Renouveler notre conception de la formation et des études

Les finalités de l'école doivent être plus clairement affirmées et expliquées pour éviter de perpétuer le malentendu actuel sur la vie professionnelle qui attend les plus jeunes.

Il est essentiel de former des citoyens français, et désormais européens, pour contrer les menaces identitaires et agressives, comme il était crucial que l’Ecole de la IIIème République forme des citoyens dotés d’une certaine indépendance d’esprit vis-à-vis des courants ultramontains de la fin du XIXème siècle.

En parallèle, il n’est pas concevable de continuer à faire grandir des jeunes hommes et des jeunes femmes en couveuse, à l’abri de toute réelle influence du monde professionnel qui les attend. Les journées des métiers et les stages en 3ème constituent une réelle avancée mais demeurent insuffisantes. C’est régulièrement, et tout au long de leurs années de collège et de lycée, que des échanges avec les témoins de différents parcours professionnels doivent être organisés. Et c’est dès ce moment qu’il faut des exemples de professeurs ayant changé de voie, de salariés devenus entrepreneurs ou agriculteurs, d’artisans devenus restaurateurs, d’entrepreneurs devenus professeurs ou dirigeants d’association etc… Il faut immédiatement casser l’illusion dangereuse que "le choix d’un métier à 14 ou 18 ans, c’est pour la vie", et que les études supérieures sont la clé d’une vie professionnelle prédictible et linéaire. 

Arrivés au moment des choix vers les Bacs professionnels ou généralistes, ou vers les études supérieures, il doit être expliqué et illustré aux nouvelles générations qu’ils pourront - et devront certainement - changer de voie plusieurs fois dans leur vie. Et donc que des études courtes sont parfaitement adaptées à l’acquisition rapide d’un métier, mais aussi que les études longues n’excluent pas une remise en question régulière des acquis. Par exemple, il est certain que les médecins, même après 6 années d’études et un internat, devront continuer à se former régulièrement pour rester à même d’exercer une profession que la technologie se met à bouleverser en profondeur. L’idée d’une formation nécessaire tout au long de la vie réduira ainsi la hiérarchie clivante qui existe actuellement entre des études courtes et des études supérieures longues.
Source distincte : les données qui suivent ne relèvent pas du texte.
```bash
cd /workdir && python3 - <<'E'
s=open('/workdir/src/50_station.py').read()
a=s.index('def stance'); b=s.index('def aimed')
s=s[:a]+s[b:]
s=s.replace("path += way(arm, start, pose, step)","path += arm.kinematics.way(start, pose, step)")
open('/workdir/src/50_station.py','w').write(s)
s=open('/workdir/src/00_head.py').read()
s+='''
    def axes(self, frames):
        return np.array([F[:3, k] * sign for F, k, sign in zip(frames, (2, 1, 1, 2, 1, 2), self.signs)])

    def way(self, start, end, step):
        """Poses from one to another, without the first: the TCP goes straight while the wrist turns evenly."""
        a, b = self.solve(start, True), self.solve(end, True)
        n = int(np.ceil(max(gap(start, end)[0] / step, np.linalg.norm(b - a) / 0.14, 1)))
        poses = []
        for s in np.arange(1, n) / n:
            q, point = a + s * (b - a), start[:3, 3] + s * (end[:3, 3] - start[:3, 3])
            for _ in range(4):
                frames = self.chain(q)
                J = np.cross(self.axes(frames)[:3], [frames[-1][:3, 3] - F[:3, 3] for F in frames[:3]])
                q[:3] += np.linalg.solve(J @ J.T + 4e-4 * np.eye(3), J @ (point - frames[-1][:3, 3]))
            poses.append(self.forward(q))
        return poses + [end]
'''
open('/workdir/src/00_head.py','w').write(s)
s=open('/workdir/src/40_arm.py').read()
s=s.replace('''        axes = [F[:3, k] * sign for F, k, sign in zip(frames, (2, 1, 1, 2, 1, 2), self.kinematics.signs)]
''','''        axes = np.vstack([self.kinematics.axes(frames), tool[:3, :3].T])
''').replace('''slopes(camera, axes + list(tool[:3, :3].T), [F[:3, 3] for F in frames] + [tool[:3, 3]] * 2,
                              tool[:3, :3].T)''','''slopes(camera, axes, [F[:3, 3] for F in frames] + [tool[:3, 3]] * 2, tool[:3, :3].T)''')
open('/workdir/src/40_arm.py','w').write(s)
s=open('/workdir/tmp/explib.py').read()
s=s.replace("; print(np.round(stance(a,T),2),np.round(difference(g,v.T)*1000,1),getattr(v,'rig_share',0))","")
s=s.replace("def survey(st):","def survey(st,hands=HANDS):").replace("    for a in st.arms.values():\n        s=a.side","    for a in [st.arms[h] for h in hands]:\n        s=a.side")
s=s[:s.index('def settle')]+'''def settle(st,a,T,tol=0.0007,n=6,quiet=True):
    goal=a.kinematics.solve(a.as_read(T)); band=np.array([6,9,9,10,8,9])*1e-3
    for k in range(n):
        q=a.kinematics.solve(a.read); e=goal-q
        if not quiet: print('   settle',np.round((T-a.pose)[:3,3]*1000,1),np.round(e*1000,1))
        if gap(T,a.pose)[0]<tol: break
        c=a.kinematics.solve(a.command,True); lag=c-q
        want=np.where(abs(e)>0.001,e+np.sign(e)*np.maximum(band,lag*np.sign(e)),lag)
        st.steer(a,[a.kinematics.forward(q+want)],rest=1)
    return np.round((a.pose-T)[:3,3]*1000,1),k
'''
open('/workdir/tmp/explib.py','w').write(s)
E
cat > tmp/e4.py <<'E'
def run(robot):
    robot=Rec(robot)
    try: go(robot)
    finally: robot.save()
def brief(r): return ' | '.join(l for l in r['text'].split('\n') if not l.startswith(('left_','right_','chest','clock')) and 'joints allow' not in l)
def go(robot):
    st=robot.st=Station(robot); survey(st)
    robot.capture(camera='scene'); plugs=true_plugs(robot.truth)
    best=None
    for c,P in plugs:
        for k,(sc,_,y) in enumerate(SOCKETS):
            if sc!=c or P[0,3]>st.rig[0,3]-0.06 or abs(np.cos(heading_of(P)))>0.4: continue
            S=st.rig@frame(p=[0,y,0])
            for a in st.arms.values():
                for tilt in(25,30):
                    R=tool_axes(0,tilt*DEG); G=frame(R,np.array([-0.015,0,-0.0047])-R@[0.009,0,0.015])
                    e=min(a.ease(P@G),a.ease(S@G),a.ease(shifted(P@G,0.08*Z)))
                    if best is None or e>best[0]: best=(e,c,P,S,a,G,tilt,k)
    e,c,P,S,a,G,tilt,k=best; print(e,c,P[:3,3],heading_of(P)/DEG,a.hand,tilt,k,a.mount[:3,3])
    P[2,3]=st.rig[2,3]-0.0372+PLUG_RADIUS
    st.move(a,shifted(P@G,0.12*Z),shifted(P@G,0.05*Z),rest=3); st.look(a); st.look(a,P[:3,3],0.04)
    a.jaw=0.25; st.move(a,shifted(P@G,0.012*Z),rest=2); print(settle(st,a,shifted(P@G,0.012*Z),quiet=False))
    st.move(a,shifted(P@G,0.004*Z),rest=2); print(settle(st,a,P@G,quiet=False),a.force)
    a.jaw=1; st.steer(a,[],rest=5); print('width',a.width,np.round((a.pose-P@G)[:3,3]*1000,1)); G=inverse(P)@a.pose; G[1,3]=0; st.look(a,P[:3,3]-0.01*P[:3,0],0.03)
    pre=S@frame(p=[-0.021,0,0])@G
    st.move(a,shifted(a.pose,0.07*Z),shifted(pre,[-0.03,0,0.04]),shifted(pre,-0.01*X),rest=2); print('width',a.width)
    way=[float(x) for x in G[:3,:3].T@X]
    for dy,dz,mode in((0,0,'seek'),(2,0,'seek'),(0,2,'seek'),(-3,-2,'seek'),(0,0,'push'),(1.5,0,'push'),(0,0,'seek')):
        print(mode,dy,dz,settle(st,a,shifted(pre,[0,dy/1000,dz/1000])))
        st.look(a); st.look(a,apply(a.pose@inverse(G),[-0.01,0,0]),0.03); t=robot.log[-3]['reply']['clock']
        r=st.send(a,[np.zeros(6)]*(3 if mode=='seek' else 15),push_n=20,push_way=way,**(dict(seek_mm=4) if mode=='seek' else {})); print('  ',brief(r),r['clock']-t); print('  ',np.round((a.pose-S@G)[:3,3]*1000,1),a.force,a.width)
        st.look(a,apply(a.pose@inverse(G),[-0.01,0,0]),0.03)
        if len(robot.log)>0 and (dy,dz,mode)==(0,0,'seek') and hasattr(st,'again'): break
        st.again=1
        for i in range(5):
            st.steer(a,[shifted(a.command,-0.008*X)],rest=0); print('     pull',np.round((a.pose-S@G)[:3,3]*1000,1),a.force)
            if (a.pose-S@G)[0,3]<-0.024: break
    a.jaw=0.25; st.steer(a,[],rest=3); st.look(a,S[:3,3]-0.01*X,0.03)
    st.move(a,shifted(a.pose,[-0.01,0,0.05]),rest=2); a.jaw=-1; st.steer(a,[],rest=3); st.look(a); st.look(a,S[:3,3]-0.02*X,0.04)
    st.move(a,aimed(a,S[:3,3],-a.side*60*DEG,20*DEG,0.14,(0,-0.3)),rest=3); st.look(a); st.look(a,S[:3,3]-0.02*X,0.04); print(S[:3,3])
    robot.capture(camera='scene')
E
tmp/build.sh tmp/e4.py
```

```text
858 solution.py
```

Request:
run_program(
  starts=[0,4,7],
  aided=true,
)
Quelle que soit la voie choisie, chacun va devoir passer par des cycles de formation réguliers. Il faut pour cela que les écoles et les centres de formation soient agiles et capables de concevoir des cycles de formation sur-mesure avec les acteurs de l’économie. Un cursus de formation doit pouvoir être remis en question dès que les besoins de recrutement correspondants sont satisfaits ou ont évolué.

Nous devons tendre vers un système ou la formation initiale n’est pas aussi déterminante qu’elle l’est aujourd’hui. Au lieu d’être l’alpha et l’oméga d’un parcours professionnel, elle ne serait qu’un des ingrédients initiaux. Ce que nous appelons la formation continue, aujourd’hui moins bien valorisée, prendrait alors une toute autre importance. Ceci sous le double effet des validités plus courtes et aléatoires des acquis initiaux, et de la transformation d’une grande partie des fonctions professionnelles (ce que nous appelons "un poste" aujourd’hui) en missions à durée déterminée. Cette évolution ne remet pas en cause le rôle de l’école républicaine, des universités et des grandes écoles mais apporterait le chaînon manquant à l’acquisition continue des compétences nécessaires à la réussite professionnelle et sans doute à l’épanouissement personnel.